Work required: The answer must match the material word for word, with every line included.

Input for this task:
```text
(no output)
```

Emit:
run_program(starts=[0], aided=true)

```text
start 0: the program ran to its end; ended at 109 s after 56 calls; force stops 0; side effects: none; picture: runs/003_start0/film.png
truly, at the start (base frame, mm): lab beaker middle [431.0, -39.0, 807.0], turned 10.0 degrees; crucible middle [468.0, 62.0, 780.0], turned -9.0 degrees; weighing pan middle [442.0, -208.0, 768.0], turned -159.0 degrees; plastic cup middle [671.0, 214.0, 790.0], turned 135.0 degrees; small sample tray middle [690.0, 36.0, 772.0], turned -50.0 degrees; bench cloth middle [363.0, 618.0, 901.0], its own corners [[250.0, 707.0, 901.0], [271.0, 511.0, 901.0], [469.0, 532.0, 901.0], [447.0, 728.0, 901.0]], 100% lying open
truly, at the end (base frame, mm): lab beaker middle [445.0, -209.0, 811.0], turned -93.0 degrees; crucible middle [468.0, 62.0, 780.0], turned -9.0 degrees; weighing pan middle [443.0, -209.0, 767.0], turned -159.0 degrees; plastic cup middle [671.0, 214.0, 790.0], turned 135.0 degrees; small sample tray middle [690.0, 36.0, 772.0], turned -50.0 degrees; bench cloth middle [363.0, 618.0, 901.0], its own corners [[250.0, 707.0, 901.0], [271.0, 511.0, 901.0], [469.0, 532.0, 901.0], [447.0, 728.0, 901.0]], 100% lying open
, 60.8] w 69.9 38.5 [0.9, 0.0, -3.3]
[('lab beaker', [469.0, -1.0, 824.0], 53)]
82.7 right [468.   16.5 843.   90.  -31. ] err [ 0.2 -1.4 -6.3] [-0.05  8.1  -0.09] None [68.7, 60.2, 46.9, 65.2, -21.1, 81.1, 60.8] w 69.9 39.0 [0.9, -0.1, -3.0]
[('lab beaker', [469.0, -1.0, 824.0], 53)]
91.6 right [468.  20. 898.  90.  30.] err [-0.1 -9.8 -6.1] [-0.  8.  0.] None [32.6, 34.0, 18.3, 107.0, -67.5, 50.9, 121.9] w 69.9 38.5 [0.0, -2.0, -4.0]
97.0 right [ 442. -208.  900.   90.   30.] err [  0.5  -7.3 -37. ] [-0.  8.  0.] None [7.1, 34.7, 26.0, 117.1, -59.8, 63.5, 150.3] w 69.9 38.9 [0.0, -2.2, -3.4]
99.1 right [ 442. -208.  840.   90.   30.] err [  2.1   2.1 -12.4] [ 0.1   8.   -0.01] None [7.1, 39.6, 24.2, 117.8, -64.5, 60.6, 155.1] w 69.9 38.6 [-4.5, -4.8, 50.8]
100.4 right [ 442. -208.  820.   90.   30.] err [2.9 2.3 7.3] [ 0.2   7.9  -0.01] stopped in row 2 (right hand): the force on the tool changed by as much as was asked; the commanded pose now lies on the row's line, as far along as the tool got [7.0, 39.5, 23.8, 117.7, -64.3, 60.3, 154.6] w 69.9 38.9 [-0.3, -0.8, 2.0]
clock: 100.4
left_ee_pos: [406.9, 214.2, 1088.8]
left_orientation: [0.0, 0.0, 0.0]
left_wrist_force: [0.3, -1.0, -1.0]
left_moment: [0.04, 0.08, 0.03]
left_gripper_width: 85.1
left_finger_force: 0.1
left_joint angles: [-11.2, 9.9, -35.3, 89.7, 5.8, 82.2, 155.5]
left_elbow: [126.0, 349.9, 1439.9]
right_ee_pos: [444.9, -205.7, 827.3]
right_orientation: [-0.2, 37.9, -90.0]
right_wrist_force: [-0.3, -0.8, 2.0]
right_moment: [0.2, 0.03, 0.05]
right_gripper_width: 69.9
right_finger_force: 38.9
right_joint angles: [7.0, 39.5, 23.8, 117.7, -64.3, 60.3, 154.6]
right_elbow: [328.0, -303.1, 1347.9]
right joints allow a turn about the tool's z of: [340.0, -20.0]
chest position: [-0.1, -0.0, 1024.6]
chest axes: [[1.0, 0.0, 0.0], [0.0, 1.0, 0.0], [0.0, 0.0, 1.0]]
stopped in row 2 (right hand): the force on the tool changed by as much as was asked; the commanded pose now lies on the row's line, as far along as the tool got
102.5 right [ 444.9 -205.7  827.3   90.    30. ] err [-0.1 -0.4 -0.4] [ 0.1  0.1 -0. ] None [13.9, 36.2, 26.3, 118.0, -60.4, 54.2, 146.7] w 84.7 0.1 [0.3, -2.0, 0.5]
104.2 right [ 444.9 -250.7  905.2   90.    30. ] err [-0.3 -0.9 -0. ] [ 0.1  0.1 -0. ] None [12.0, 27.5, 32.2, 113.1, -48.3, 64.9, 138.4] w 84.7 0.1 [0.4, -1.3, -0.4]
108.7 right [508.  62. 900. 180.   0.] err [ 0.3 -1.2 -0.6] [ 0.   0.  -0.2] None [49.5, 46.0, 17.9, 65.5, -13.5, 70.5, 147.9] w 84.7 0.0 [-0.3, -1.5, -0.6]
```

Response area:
```text
(no output)
```

Emit:
run_program(starts=[0], aided=true)

```text
start 0: the program ran to its end; ended at 109 s after 56 calls; force stops 0; side effects: none; picture: runs/003_start0/film.png
truly, at the start (base frame, mm): lab beaker middle [431.0, -39.0, 807.0], turned 10.0 degrees; crucible middle [468.0, 62.0, 780.0], turned -9.0 degrees; weighing pan middle [442.0, -208.0, 768.0], turned -159.0 degrees; plastic cup middle [671.0, 214.0, 790.0], turned 135.0 degrees; small sample tray middle [690.0, 36.0, 772.0], turned -50.0 degrees; bench cloth middle [363.0, 618.0, 901.0], its own corners [[250.0, 707.0, 901.0], [271.0, 511.0, 901.0], [469.0, 532.0, 901.0], [447.0, 728.0, 901.0]], 100% lying open
truly, at the end (base frame, mm): lab beaker middle [445.0, -209.0, 811.0], turned -93.0 degrees; crucible middle [468.0, 62.0, 780.0], turned -9.0 degrees; weighing pan middle [443.0, -209.0, 767.0], turned -159.0 degrees; plastic cup middle [671.0, 214.0, 790.0], turned 135.0 degrees; small sample tray middle [690.0, 36.0, 772.0], turned -50.0 degrees; bench cloth middle [363.0, 618.0, 901.0], its own corners [[250.0, 707.0, 901.0], [271.0, 511.0, 901.0], [469.0, 532.0, 901.0], [447.0, 728.0, 901.0]], 100% lying open
, 60.8] w 69.9 38.5 [0.9, 0.0, -3.3]
[('lab beaker', [469.0, -1.0, 824.0], 53)]
82.7 right [468.   16.5 843.   90.  -31. ] err [ 0.2 -1.4 -6.3] [-0.05  8.1  -0.09] None [68.7, 60.2, 46.9, 65.2, -21.1, 81.1, 60.8] w 69.9 39.0 [0.9, -0.1, -3.0]
[('lab beaker', [469.0, -1.0, 824.0], 53)]
91.6 right [468.  20. 898.  90.  30.] err [-0.1 -9.8 -6.1] [-0.  8.  0.] None [32.6, 34.0, 18.3, 107.0, -67.5, 50.9, 121.9] w 69.9 38.5 [0.0, -2.0, -4.0]
97.0 right [ 442. -208.  900.   90.   30.] err [  0.5  -7.3 -37. ] [-0.  8.  0.] None [7.1, 34.7, 26.0, 117.1, -59.8, 63.5, 150.3] w 69.9 38.9 [0.0, -2.2, -3.4]
99.1 right [ 442. -208.  840.   90.   30.] err [  2.1   2.1 -12.4] [ 0.1   8.   -0.01] None [7.1, 39.6, 24.2, 117.8, -64.5, 60.6, 155.1] w 69.9 38.6 [-4.5, -4.8, 50.8]
100.4 right [ 442. -208.  820.   90.   30.] err [2.9 2.3 7.3] [ 0.2   7.9  -0.01] stopped in row 2 (right hand): the force on the tool changed by as much as was asked; the commanded pose now lies on the row's line, as far along as the tool got [7.0, 39.5, 23.8, 117.7, -64.3, 60.3, 154.6] w 69.9 38.9 [-0.3, -0.8, 2.0]
clock: 100.4
left_ee_pos: [406.9, 214.2, 1088.8]
left_orientation: [0.0, 0.0, 0.0]
left_wrist_force: [0.3, -1.0, -1.0]
left_moment: [0.04, 0.08, 0.03]
left_gripper_width: 85.1
left_finger_force: 0.1
left_joint angles: [-11.2, 9.9, -35.3, 89.7, 5.8, 82.2, 155.5]
left_elbow: [126.0, 349.9, 1439.9]
right_ee_pos: [444.9, -205.7, 827.3]
right_orientation: [-0.2, 37.9, -90.0]
right_wrist_force: [-0.3, -0.8, 2.0]
right_moment: [0.2, 0.03, 0.05]
right_gripper_width: 69.9
right_finger_force: 38.9
right_joint angles: [7.0, 39.5, 23.8, 117.7, -64.3, 60.3, 154.6]
right_elbow: [328.0, -303.1, 1347.9]
right joints allow a turn about the tool's z of: [340.0, -20.0]
chest position: [-0.1, -0.0, 1024.6]
chest axes: [[1.0, 0.0, 0.0], [0.0, 1.0, 0.0], [0.0, 0.0, 1.0]]
stopped in row 2 (right hand): the force on the tool changed by as much as was asked; the commanded pose now lies on the row's line, as far along as the tool got
102.5 right [ 444.9 -205.7  827.3   90.    30. ] err [-0.1 -0.4 -0.4] [ 0.1  0.1 -0. ] None [13.9, 36.2, 26.3, 118.0, -60.4, 54.2, 146.7] w 84.7 0.1 [0.3, -2.0, 0.5]
104.2 right [ 444.9 -250.7  905.2   90.    30. ] err [-0.3 -0.9 -0. ] [ 0.1  0.1 -0. ] None [12.0, 27.5, 32.2, 113.1, -48.3, 64.9, 138.4] w 84.7 0.1 [0.4, -1.3, -0.4]
108.7 right [508.  62. 900. 180.   0.] err [ 0.3 -1.2 -0.6] [ 0.   0.  -0.2] None [49.5, 46.0, 17.9, 65.5, -13.5, 70.5, 147.9] w 84.7 0.0 [-0.3, -1.5, -0.6]
```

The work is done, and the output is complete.